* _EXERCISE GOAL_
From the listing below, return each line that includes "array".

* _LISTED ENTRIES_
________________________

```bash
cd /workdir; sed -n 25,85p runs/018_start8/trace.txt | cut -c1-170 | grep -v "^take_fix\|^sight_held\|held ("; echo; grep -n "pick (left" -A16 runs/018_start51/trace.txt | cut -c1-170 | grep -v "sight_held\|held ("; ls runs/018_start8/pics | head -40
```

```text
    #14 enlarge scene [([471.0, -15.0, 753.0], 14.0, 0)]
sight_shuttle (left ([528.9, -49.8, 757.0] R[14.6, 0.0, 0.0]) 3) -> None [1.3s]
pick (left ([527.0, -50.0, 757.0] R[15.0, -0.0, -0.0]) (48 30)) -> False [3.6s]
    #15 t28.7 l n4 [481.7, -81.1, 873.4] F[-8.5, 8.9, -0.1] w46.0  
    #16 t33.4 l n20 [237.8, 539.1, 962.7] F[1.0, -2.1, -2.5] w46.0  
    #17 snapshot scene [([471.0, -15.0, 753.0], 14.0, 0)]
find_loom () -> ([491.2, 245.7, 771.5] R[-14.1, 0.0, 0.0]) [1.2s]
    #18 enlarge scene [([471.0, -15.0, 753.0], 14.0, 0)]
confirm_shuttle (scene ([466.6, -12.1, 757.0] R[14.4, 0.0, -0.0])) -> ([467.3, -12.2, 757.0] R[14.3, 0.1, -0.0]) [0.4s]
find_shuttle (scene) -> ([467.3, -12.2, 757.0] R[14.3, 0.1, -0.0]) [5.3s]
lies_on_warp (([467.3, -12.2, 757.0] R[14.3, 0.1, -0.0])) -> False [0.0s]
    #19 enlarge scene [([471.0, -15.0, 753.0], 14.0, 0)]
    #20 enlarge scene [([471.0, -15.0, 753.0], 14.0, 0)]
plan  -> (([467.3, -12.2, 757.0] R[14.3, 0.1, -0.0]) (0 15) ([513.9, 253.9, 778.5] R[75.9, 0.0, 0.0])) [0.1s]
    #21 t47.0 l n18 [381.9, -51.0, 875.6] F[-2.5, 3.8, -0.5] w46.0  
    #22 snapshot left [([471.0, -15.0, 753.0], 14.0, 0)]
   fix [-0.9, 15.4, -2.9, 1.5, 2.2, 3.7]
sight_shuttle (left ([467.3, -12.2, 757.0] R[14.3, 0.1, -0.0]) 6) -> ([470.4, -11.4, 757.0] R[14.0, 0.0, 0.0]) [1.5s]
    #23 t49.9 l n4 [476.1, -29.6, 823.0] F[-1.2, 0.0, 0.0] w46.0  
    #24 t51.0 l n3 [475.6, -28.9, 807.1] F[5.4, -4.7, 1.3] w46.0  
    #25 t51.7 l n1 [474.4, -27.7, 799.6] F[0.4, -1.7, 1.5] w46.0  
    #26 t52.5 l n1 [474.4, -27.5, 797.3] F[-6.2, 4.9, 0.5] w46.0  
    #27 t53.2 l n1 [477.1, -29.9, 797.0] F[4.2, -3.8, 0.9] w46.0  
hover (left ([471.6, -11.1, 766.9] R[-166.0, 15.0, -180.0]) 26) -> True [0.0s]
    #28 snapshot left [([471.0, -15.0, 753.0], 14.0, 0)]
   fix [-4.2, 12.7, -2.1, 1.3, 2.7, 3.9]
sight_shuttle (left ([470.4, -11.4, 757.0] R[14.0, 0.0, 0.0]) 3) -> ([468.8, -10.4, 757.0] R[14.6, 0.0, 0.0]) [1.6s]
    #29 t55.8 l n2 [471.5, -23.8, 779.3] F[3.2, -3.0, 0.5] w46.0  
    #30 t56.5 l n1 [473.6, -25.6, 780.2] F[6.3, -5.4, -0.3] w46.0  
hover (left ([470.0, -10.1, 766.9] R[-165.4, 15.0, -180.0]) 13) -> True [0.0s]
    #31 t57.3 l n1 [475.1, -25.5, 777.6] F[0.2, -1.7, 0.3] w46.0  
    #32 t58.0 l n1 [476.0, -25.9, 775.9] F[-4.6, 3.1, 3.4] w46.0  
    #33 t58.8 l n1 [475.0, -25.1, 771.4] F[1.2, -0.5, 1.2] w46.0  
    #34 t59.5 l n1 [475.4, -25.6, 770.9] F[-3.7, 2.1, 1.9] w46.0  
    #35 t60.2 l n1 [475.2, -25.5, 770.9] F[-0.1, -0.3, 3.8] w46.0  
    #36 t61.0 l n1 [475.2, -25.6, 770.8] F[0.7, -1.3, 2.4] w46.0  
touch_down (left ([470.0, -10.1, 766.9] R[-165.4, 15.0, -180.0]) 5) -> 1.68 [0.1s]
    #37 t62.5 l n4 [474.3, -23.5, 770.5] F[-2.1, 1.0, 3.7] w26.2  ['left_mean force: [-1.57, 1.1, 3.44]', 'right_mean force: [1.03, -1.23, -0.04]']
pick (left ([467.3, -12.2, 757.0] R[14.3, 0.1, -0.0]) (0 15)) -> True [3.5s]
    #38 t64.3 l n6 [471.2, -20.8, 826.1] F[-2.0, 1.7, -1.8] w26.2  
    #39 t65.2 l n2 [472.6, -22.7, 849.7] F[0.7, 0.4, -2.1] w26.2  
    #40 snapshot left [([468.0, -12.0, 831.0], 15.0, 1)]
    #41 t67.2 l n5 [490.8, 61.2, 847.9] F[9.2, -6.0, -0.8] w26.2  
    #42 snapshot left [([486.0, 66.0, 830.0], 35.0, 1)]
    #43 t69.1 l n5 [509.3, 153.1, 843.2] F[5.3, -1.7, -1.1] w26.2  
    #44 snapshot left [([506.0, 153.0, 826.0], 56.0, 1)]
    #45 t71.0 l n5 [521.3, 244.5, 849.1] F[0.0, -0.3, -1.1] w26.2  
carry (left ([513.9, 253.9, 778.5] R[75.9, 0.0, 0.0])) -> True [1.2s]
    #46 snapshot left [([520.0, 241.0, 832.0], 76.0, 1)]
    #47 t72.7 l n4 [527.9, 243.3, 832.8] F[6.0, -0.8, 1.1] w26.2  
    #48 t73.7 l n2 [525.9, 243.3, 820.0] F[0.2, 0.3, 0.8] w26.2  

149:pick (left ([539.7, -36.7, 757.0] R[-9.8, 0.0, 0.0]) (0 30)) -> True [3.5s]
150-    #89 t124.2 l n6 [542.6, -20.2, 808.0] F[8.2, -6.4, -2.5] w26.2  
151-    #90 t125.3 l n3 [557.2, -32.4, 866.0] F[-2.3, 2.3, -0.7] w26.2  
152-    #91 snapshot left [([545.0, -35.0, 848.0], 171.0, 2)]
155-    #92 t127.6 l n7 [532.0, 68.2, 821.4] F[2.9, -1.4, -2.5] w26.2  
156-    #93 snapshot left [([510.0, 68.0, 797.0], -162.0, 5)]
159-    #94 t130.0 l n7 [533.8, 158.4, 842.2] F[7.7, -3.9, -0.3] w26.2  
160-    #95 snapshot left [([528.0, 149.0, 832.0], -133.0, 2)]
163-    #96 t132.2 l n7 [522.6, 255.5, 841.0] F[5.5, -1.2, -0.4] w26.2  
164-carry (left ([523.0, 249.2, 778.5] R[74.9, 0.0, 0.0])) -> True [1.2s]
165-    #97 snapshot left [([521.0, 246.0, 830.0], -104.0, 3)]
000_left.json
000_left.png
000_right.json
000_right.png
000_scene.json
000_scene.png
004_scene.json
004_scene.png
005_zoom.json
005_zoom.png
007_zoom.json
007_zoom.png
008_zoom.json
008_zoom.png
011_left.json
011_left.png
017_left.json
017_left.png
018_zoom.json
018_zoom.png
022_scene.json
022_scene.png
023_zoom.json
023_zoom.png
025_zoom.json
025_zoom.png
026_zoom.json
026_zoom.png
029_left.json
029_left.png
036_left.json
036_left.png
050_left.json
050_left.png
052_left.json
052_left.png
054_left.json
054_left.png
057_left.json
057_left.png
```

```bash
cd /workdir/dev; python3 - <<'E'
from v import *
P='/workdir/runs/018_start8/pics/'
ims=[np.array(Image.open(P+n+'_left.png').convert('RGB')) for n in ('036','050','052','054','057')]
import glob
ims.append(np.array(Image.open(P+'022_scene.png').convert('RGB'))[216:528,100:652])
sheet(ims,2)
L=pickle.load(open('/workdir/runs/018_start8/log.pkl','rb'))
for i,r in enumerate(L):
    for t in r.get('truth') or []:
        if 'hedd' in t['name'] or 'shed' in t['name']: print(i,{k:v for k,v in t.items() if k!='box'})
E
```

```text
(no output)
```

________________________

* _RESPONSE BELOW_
ims=[np.array(Image.open(P+n+'_left.png').convert('RGB')) for n in ('036','050','052','054','057')]
ims.append(np.array(Image.open(P+'022_scene.png').convert('RGB'))[216:528,100:652])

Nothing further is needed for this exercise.